Inzwischen laufen die regelmäßigen Datenlieferungen folgendermaßen ab: Die bereitgestellten MAB-Daten der Firma DiViBib werden von den Wormser Kollegen bei der DiViBib abgerufen und auf den FTP-Server von HEBIS in Frankfurt gelegt. In wöchentlichen Abständen läuft in Frankfurt ein automatisches Programm ab, das die Daten ins CBS einspielt. Dabei findet eine Dublettenprüfung anhand der Kategorie 2250 (Onleihe-Nummer) statt, die verhindert, dass Doppelexemplare in die Datenbank kommen. Anschließend müssen die Wormser Kollegen jeden Datensatz bearbeiten, indem sie die Lokaldaten inklusive einem Link zur Onleihe-Seite anhängen. So sind inzwischen knapp 5000 Titeldaten im OPAC der Stadtbibliothek Worms nachgewiesen und recherchierbar. Dies wäre ohne die kollegiale und unproblematische Hilfe der Frankfurter Kollegen nicht möglich gewesen.
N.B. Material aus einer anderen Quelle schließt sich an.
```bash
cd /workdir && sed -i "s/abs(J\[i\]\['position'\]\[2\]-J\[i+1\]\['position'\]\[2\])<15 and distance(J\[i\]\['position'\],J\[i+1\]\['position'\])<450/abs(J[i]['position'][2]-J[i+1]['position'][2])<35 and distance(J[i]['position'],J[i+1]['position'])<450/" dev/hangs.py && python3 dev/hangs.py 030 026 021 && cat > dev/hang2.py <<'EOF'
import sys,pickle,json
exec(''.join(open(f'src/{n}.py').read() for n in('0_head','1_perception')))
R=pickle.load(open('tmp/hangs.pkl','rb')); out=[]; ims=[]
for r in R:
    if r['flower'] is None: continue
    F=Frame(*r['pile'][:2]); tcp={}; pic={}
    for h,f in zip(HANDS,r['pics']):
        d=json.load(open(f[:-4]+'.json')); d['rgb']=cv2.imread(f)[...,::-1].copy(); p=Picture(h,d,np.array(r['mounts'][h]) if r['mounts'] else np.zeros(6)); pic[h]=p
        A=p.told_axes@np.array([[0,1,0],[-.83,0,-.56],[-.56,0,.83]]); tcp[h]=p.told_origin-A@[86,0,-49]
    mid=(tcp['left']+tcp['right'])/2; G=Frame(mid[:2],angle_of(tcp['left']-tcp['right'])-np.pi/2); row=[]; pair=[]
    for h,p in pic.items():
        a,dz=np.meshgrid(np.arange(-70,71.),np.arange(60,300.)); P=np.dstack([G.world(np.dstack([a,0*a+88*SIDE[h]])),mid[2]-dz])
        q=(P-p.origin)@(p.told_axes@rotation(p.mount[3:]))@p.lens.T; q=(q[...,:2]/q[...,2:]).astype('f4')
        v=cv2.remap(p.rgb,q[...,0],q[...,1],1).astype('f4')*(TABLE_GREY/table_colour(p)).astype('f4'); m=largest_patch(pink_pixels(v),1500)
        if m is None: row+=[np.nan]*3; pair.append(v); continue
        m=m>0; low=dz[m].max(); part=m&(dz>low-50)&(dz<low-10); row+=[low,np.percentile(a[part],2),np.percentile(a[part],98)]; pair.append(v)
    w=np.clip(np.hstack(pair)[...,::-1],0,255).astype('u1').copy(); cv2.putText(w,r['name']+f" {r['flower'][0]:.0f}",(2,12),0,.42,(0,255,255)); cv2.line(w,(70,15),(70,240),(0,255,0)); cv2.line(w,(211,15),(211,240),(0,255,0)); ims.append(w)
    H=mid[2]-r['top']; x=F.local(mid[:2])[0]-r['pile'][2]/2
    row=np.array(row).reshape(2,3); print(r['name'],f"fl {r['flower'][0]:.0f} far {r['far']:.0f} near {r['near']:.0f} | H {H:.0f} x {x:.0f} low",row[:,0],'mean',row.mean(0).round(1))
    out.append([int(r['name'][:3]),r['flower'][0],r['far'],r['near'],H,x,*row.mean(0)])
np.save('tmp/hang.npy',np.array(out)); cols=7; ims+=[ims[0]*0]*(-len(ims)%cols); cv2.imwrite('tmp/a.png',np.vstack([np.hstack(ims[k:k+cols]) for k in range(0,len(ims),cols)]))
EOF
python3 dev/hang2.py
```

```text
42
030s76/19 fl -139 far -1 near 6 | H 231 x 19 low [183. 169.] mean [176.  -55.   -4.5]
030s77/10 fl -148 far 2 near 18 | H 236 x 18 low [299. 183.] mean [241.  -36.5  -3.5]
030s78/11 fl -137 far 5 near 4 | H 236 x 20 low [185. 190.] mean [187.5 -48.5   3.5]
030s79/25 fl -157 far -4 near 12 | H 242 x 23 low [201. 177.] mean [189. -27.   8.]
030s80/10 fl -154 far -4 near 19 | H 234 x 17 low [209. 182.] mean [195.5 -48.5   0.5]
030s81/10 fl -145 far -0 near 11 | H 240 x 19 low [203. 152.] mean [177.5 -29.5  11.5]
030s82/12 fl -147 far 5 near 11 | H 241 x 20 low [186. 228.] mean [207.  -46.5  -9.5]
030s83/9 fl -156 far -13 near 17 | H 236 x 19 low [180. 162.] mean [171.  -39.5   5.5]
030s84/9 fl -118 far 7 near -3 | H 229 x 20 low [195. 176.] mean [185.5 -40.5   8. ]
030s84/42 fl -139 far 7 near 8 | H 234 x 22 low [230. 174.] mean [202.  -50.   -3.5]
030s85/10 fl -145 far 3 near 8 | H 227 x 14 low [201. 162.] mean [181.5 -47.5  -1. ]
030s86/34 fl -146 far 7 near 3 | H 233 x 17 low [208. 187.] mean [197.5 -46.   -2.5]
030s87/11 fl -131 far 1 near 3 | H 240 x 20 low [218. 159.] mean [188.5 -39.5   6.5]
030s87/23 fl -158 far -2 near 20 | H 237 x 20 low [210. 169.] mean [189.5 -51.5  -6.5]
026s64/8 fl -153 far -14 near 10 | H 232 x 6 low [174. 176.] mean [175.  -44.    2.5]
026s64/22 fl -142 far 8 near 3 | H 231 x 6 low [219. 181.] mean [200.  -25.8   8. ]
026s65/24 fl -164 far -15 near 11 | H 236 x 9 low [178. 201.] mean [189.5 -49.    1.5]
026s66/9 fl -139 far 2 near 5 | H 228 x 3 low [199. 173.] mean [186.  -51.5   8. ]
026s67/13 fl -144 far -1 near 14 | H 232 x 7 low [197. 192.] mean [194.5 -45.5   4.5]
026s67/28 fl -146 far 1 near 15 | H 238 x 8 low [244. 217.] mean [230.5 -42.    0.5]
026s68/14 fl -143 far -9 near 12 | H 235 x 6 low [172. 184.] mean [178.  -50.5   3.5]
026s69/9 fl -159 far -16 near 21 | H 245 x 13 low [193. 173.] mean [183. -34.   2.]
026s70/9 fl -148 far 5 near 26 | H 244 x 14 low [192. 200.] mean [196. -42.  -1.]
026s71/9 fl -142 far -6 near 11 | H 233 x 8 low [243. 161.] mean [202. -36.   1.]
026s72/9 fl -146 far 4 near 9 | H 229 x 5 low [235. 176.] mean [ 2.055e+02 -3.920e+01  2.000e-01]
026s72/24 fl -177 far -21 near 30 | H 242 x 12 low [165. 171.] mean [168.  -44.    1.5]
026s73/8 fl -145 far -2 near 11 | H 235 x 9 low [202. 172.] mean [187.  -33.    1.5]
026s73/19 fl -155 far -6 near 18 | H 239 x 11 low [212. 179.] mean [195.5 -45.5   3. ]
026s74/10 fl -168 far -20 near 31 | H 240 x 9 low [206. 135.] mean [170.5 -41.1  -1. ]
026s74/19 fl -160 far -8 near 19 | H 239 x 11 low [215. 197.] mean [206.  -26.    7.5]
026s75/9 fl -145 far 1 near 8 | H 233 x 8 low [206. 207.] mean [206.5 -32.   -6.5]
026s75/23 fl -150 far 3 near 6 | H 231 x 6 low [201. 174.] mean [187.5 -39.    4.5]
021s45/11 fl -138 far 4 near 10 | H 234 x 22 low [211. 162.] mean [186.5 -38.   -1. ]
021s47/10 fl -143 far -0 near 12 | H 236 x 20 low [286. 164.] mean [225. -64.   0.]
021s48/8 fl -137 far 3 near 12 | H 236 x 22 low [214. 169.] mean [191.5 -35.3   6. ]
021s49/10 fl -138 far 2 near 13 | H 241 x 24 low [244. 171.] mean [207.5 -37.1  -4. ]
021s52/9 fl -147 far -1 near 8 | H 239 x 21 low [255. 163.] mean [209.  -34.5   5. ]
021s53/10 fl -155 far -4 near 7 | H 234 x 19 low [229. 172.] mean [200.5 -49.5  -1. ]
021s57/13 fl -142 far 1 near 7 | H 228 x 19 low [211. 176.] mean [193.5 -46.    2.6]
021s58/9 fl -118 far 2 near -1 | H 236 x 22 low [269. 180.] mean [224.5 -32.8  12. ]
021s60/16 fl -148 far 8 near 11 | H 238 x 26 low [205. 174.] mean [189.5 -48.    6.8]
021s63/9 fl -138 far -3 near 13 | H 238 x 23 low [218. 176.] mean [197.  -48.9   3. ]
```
Das Angebot der Onleihe Rheinland-Pfalz wird stetig ausgebaut. Standen im Oktober 2010 noch 2500 digitale Medien für die Ausleihe bereit, so sind es inzwischen über 5000 Titel. Dies nicht zuletzt auch, weil sich Ende 2011 noch vier weitere Öffentliche Bibliotheken dem Verbund angeschlossen haben.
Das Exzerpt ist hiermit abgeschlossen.